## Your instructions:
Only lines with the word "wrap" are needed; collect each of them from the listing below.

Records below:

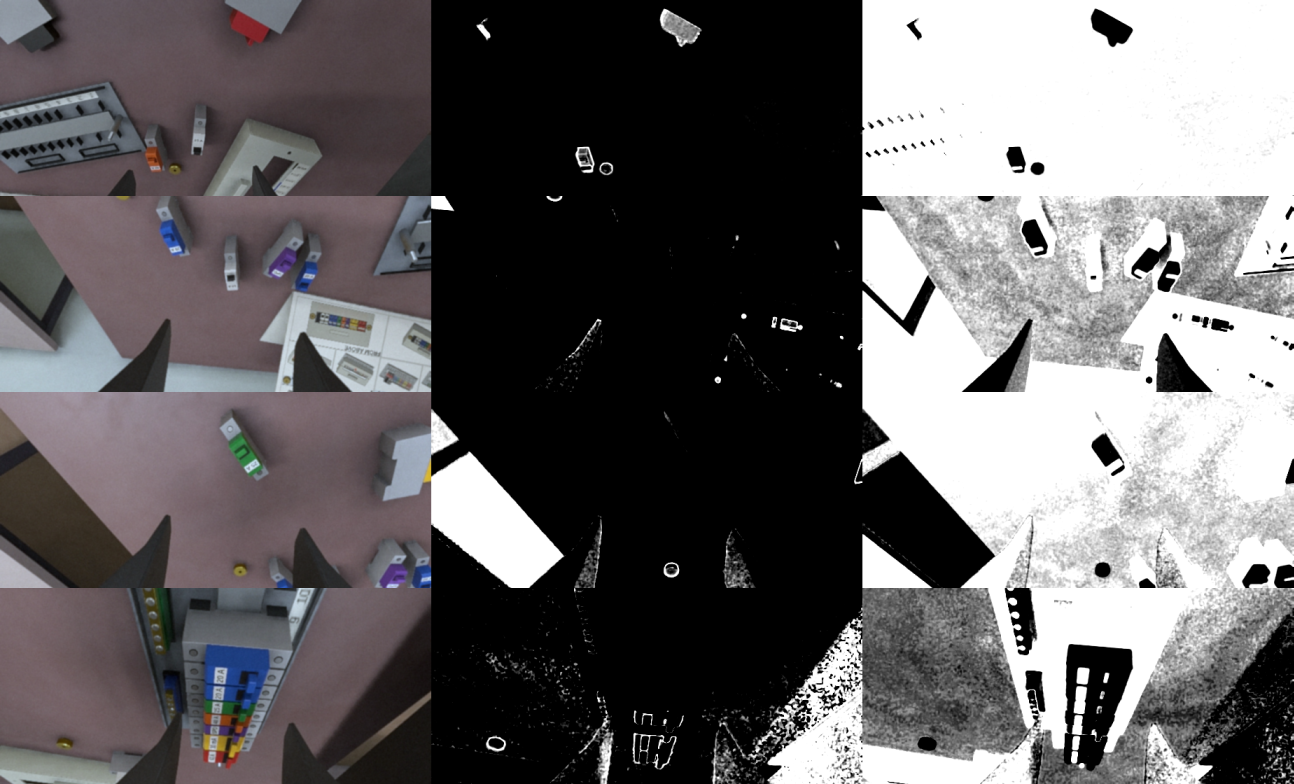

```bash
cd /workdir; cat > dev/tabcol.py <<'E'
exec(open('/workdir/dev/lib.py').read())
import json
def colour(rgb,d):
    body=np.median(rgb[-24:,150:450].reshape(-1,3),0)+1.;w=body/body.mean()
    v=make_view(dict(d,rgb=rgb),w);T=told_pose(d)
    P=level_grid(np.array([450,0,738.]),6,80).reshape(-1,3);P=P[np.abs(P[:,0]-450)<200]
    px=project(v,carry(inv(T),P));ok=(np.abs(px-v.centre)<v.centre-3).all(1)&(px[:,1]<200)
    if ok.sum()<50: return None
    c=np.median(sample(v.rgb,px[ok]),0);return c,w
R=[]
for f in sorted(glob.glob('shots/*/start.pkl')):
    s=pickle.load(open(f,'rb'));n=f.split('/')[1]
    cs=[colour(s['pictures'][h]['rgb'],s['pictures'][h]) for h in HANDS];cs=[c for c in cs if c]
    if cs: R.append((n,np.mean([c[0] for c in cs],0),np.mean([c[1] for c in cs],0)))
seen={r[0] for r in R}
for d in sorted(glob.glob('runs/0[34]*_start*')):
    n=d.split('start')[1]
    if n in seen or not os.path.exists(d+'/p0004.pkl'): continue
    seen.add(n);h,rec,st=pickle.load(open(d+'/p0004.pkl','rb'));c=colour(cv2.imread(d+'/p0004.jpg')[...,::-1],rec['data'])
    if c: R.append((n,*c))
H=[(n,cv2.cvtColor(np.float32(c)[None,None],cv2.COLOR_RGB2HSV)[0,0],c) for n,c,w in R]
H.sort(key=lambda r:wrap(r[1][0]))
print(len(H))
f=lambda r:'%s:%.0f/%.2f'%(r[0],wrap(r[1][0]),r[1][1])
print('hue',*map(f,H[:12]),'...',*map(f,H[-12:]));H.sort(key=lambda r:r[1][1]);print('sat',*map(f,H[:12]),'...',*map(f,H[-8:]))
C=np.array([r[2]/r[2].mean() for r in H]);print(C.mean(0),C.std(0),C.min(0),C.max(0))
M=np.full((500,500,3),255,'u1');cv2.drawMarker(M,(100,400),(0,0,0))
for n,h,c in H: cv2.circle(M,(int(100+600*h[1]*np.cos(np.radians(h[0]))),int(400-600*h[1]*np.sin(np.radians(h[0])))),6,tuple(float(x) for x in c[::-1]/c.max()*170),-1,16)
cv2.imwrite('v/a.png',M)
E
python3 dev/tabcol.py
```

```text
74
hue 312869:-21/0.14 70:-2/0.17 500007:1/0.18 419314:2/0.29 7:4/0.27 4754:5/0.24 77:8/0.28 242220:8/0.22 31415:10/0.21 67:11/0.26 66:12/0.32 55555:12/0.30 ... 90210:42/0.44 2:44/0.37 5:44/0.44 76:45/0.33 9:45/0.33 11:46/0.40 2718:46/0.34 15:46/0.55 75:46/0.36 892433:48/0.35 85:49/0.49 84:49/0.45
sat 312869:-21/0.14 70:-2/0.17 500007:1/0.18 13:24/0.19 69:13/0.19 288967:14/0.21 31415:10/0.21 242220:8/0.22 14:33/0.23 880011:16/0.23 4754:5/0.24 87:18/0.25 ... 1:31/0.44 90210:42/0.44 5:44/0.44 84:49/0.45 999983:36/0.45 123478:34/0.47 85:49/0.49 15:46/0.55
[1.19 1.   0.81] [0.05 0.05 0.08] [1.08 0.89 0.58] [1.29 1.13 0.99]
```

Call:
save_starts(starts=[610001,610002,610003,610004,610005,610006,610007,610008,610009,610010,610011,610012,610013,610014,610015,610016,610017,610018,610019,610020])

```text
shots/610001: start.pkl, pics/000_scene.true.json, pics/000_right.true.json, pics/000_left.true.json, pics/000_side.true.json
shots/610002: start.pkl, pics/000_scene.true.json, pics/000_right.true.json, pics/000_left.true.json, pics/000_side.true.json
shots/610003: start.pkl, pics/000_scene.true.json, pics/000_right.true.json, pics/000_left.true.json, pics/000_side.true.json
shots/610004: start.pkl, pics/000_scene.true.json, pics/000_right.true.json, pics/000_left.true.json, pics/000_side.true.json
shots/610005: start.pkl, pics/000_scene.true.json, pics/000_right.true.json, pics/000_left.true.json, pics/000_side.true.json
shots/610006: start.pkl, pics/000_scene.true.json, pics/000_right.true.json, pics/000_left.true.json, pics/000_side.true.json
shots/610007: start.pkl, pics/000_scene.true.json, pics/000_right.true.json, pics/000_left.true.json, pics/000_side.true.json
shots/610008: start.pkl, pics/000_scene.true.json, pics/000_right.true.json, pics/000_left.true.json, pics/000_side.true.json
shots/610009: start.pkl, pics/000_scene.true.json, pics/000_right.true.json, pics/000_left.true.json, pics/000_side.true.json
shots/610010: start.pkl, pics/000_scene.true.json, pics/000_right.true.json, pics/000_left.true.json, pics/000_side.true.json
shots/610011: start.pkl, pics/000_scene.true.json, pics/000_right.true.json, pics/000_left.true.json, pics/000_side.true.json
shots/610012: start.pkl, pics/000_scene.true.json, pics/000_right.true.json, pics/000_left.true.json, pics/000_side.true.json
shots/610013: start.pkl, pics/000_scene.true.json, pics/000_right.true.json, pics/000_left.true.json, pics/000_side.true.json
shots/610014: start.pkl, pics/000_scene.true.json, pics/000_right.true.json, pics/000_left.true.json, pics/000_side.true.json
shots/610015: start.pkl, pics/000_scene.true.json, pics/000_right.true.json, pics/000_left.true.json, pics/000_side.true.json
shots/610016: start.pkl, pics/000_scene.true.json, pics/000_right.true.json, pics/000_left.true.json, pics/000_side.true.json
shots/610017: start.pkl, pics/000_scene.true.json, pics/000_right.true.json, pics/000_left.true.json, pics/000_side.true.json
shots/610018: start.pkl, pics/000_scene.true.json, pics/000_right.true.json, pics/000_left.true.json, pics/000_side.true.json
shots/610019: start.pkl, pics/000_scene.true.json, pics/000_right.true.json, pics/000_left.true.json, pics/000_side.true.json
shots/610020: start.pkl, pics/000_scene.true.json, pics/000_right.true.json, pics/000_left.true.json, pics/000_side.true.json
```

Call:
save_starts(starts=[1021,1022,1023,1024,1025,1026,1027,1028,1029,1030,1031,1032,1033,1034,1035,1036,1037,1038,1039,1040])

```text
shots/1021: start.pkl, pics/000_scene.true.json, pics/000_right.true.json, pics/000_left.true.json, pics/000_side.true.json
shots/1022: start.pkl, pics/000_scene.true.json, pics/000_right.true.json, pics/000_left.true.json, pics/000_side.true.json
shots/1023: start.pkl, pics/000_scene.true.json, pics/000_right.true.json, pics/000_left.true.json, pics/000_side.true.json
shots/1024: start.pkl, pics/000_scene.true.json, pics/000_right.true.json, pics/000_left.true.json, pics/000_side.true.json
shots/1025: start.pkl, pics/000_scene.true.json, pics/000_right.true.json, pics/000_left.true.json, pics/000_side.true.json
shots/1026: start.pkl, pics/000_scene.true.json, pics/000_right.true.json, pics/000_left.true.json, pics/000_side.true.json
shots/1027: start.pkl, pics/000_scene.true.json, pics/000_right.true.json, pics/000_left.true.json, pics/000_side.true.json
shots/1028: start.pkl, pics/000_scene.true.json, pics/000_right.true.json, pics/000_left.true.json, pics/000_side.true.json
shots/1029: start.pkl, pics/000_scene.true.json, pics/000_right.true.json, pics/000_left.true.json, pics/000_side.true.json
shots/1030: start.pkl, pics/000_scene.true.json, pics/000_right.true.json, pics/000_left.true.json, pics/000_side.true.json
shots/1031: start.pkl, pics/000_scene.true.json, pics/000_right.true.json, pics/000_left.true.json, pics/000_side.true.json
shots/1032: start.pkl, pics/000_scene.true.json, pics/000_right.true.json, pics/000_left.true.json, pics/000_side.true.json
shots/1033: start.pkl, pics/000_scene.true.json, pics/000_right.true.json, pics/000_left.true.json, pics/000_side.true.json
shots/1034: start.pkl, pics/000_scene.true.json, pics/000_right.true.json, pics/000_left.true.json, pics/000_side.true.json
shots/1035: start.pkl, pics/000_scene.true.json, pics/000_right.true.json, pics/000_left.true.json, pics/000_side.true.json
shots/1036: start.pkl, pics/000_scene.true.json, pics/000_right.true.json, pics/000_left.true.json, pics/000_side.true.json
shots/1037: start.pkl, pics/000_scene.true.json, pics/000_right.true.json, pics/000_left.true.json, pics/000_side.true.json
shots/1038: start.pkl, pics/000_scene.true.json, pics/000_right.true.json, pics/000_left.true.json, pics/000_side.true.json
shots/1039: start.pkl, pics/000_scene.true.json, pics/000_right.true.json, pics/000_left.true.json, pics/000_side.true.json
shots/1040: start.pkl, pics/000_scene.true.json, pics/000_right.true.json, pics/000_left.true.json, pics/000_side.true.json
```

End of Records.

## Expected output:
H.sort(key=lambda r:wrap(r[1][0]))
f=lambda r:'%s:%.0f/%.2f'%(r[0],wrap(r[1][0]),r[1][1])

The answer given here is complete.